= Janie Leatherman =

Janie L. Leatherman (born 1959) is an international relations scholar from the United States. She is a Professor of Politics and International Studies at Fairfield University. Her publications encompass conflict early warning and prevention, conflict transformation, and peace building, which work is cited in the development of the international principle and doctrine on the Responsibility to Protect. In addition, her scholarship has contributed to the normative understanding of peace building, and the exercise of discipline and punitive power in international affairs, including in the global political economy of sexual violence and armed conflict, and its gendered dimensions.

== Early life ==
Leatherman was born in Toledo, Ohio, and raised in the Church of the Brethren. Leatherman attended Manchester University in Indiana, graduating summa cum laude with a BA in Spanish and in Peace Studies. She also completed two years of undergraduate study at the University of Barcelona through the Brethren Colleges Abroad (BCA) program, and served as an Assistant to the BCA Director from 1982–1983.

Leatherman received her MA and PhD summa cum laude in International Studies in 1985 and 1991, respectively, from the Josef Korbel School of International Studies, the University of Denver. During that time she was recipient of a 1985–1986 West German Government post-graduate fellowship sponsored by the University of Tübingen’s Peace Research Group (Arbeitsgruppe Friedensforschung/AGFF) at the Institute of Political Science. She also received dissertation fellowships in 1987–88 from the American Scandinavian Foundation and Fulbright Hayes to Finland. There she researched the neutral and non-aligned states third party mediation in the Conferences on Security and Cooperation in Europe (CSCE). She continued this research throughout the 1990s, and in 2003 published a major study on the transformation of the Cold War, titled From Cold War to Democratic Peace: Third Parties, Peaceful Change and the OSCE (Syracuse University Press).

Her post-doctoral studies also included a fellowship from the Swedish government for research at the Swedish Institute for International Affairs in 1994 focused on early warning and conflict prevention. From 1992–1997, she was a visiting fellow at the Joan B. Kroc Institute for International Peace Studies, the University of Notre Dame, where she collaborated with colleagues on projects related to conflict early warning and prevention in consultation with Catholic Relief Services. She also participated in the South Balkans Working Group at the Center for Preventive Action in the Council on Foreign Relations (New York), authoring a background study on conflict prevention in the former Yugoslav Republic of Macedonia, and contributing to the Track II mission and report that led to the first comprehensive, and regional framework for peace in the South Balkans, released in a 1996 publication, Toward Comprehensive Peace in Southeast Europe: Conflict Prevention in the South Balkans, edited by Barnett Rubin (New York: Twentieth Century Fund).

== Career ==
Leatherman has served as a trainer and consultant in conflict resolution for a number of other national and international institutions, including the U.S. Ambassador-at-Large for War Crimes, the United Nations University (UNU), Catholic Relief Services, Search for Common Ground, the Brookings Institution, and for various track II peacebuilding workshops.

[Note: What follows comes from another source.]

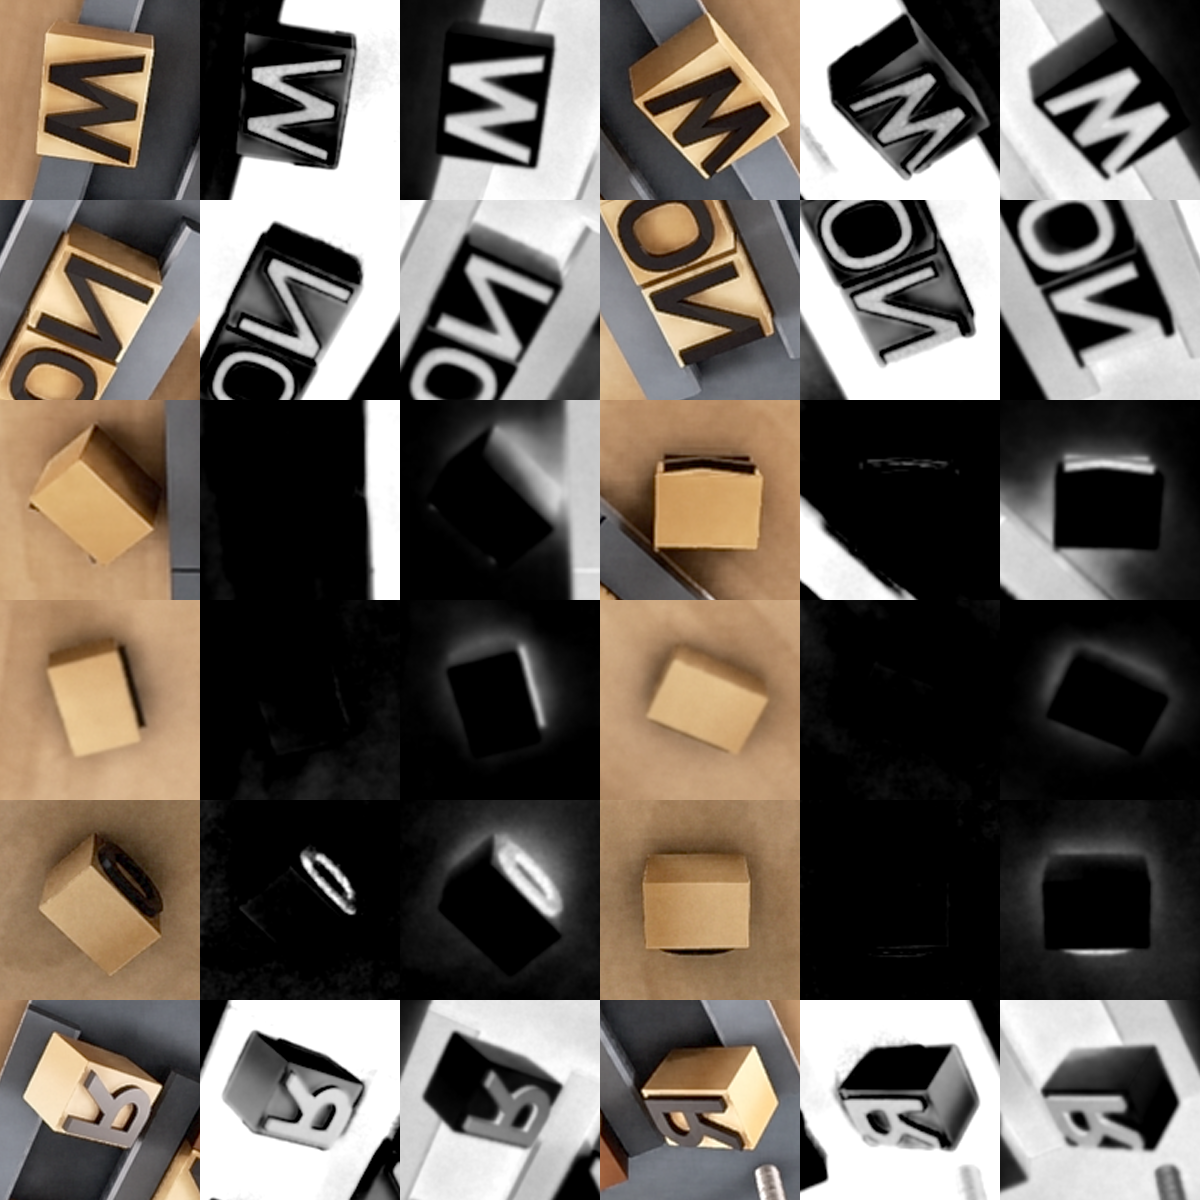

She has held faculty appointments at Macalester College 1989–91 and Illinois State University from 1997–2006, where she was also the Director of International Affairs for the College of Arts and Sciences from 2005–2006, Co-Director of Peace Studies from 1999–2006, and Director of Model UN from 1999–2006. She also served as Director of Brethren Colleges Abroad and taught at the University of Barcelona from 1991–1992.

Leatherman has received numerous grants from national and international sources, including the United States Agency for International Development, United States Institute of Peace, United States Department of Education, the Social Science Research Council, the Association of Colleges and Universities, and the Pew Charitable Trusts.

== Publications ==
Leatherman’s publications include
- Sexual Violence and Armed Conflict (Polity, 2011);
- Discipline and Punishment in Global Politics: Illusions of Control (Palgrave Macmillan, 2008);

== Awards ==
Leatherman has received a number of awards recognizing her work in curriculum and teaching, including the 2010 International Education Faculty Achievement Award, recognizing extraordinary achievement in curriculum development and teaching to prepare world citizens, conferred by the International Association of University Presidents. She was inducted into the Golden Key International Society as an Honorary Member in 2000.